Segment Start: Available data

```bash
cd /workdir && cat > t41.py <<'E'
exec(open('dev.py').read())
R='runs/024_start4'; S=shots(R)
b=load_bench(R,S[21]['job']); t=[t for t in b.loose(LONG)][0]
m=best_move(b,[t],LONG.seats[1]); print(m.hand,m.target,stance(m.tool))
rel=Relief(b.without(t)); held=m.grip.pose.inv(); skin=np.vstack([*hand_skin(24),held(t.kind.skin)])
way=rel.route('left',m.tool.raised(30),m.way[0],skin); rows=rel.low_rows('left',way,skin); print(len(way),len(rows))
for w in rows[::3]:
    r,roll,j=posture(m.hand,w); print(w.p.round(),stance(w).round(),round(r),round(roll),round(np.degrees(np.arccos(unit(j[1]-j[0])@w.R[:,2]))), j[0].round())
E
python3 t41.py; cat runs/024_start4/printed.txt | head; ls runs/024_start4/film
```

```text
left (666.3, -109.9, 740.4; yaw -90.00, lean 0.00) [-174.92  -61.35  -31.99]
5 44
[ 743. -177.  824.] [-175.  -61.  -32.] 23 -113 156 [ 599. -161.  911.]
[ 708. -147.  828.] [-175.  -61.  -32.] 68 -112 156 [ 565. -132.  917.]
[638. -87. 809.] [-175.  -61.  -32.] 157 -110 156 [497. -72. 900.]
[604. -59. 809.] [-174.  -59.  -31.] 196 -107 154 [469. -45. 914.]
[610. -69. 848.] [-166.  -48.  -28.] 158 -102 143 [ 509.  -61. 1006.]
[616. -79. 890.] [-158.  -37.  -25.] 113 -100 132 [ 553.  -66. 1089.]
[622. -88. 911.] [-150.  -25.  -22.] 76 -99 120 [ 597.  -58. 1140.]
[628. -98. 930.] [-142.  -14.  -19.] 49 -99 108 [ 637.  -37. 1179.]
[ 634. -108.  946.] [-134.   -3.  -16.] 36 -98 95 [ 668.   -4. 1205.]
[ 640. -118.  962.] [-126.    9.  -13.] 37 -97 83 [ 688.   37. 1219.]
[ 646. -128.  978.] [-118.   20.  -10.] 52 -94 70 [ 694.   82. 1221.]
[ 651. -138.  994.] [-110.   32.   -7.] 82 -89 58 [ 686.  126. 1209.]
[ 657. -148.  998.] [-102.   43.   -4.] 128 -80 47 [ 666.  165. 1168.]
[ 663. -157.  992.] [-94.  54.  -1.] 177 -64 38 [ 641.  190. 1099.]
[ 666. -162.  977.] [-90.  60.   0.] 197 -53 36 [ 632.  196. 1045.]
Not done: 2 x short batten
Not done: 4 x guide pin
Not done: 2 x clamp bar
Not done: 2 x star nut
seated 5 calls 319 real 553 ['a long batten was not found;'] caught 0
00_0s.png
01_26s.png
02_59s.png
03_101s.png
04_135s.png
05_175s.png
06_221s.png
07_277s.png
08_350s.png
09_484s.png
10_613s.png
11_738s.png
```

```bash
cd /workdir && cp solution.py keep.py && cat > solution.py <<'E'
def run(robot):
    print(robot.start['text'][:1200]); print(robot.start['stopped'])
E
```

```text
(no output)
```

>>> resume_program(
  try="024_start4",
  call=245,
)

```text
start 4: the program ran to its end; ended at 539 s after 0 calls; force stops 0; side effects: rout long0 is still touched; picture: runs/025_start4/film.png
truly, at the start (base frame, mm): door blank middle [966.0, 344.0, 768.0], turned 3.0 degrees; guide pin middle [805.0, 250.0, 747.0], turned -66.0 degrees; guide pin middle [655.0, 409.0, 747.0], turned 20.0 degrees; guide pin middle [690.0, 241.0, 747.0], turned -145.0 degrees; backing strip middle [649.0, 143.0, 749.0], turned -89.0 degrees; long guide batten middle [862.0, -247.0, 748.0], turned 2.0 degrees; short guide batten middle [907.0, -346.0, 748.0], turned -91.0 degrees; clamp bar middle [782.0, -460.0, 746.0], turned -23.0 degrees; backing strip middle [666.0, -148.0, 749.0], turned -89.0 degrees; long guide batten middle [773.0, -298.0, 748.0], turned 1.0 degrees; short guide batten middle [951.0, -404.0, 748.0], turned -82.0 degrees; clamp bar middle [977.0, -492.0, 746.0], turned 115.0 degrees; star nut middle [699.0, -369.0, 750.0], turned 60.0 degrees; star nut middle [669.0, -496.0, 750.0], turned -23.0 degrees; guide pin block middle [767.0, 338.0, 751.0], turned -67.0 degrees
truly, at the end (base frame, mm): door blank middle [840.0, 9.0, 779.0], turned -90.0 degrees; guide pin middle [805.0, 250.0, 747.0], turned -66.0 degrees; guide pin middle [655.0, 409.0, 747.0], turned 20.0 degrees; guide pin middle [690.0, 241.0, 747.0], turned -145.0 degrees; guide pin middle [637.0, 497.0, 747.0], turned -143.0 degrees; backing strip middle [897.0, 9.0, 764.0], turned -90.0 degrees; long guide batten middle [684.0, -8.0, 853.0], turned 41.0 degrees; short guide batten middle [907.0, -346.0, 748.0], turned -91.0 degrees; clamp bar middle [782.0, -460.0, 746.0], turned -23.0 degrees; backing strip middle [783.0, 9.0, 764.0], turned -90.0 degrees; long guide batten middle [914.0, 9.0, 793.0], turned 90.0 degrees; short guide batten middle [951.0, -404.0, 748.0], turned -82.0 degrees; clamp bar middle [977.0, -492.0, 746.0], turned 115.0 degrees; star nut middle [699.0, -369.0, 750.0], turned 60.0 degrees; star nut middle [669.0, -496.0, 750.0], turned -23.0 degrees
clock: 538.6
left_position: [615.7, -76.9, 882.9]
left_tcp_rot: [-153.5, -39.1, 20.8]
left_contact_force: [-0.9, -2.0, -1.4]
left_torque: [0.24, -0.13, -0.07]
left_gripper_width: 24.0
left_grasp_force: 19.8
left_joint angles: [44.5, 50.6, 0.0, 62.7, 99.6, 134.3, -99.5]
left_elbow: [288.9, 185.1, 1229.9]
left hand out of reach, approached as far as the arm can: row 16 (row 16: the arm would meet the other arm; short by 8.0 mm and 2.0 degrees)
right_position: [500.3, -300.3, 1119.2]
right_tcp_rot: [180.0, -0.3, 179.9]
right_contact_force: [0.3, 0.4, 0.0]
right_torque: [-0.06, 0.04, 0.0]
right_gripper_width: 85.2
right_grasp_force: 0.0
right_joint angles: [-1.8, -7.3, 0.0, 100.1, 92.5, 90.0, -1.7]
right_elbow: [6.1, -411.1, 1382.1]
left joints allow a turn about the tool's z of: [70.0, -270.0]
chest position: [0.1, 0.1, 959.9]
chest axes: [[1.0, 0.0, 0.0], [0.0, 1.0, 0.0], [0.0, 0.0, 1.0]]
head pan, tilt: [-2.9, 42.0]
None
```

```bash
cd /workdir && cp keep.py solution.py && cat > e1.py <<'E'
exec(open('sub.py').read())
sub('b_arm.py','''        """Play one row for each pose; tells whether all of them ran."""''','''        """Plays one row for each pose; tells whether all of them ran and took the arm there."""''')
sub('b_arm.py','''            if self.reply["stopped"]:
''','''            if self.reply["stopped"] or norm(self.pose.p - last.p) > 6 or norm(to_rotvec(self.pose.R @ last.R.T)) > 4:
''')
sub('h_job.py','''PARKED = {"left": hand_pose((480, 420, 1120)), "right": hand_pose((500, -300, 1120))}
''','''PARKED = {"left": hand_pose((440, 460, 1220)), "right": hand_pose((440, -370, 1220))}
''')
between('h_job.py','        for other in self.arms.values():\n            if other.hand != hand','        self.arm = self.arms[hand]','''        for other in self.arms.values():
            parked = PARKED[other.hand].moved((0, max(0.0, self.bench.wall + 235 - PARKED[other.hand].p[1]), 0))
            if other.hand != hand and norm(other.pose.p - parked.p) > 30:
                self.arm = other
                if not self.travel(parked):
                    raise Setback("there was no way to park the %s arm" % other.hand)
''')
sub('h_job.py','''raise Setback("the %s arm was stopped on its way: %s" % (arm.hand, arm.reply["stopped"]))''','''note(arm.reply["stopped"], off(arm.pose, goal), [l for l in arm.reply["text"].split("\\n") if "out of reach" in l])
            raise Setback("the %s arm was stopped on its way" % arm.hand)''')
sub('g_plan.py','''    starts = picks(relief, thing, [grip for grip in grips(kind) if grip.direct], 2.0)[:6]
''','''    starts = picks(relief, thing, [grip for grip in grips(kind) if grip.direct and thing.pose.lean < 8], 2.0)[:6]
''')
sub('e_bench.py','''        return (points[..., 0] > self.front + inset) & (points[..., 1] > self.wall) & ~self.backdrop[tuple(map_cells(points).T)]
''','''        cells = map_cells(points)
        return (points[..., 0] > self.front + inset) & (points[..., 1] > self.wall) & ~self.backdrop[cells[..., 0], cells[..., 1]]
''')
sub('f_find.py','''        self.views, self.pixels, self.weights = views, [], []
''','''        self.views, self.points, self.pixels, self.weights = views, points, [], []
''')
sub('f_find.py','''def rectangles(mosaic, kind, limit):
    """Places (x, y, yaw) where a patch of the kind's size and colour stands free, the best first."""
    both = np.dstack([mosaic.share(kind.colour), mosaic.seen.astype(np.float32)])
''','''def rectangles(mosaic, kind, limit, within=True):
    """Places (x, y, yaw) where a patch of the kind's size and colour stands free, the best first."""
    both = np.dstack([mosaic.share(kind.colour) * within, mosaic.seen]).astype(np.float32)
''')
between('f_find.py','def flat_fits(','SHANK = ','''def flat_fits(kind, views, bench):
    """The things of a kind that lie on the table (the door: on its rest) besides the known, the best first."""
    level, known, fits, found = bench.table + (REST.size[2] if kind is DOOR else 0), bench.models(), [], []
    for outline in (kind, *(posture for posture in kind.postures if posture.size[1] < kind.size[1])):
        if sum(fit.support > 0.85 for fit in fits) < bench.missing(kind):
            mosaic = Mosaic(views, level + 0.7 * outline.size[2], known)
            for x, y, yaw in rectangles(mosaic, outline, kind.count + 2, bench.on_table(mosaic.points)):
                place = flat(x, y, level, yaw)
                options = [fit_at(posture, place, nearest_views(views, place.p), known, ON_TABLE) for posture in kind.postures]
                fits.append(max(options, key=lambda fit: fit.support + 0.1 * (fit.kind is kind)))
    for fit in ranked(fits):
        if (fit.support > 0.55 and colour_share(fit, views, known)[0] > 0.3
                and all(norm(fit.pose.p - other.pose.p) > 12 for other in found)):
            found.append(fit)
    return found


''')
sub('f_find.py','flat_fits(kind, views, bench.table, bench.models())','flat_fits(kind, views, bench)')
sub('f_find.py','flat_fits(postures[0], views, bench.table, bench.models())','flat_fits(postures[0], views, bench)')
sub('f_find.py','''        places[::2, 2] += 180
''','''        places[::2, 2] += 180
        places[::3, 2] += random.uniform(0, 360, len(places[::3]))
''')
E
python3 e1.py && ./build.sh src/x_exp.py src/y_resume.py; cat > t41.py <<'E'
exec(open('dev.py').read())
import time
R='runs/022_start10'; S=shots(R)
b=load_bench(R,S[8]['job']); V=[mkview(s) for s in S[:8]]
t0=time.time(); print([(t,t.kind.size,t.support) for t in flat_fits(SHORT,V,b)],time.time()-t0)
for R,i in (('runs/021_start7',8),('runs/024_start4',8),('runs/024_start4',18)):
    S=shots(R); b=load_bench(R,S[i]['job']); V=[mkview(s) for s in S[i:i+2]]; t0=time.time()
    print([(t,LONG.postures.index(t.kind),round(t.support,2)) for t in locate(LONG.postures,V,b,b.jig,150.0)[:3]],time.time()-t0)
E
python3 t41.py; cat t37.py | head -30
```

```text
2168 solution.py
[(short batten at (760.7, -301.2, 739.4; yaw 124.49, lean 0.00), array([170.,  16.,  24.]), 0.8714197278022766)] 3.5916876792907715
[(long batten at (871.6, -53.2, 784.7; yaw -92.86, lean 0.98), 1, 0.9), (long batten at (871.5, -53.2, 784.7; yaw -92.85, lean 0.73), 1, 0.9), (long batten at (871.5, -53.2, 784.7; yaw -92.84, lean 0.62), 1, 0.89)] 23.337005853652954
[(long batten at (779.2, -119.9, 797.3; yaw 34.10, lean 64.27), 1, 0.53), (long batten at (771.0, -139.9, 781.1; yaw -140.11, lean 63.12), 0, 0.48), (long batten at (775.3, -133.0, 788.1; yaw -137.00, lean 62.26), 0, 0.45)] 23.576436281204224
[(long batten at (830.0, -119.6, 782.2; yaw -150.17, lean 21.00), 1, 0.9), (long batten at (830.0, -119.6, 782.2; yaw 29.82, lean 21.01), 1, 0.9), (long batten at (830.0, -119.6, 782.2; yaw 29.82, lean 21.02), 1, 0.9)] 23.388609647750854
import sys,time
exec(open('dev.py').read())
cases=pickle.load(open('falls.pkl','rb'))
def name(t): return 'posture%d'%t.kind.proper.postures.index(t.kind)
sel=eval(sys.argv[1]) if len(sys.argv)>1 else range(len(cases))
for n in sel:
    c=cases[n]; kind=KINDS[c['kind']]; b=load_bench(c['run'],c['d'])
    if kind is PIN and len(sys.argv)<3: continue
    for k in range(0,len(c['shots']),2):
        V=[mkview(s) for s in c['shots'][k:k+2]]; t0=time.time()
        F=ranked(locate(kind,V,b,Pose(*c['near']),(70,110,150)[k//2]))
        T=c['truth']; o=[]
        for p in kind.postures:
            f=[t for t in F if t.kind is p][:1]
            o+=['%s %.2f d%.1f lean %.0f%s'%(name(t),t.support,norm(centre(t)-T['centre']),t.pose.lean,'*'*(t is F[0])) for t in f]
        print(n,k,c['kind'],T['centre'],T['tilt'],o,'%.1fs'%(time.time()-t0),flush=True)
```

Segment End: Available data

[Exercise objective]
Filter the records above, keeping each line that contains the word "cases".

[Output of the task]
cases=pickle.load(open('falls.pkl','rb'))
sel=eval(sys.argv[1]) if len(sys.argv)>1 else range(len(cases))
    c=cases[n]; kind=KINDS[c['kind']]; b=load_bench(c['run'],c['d'])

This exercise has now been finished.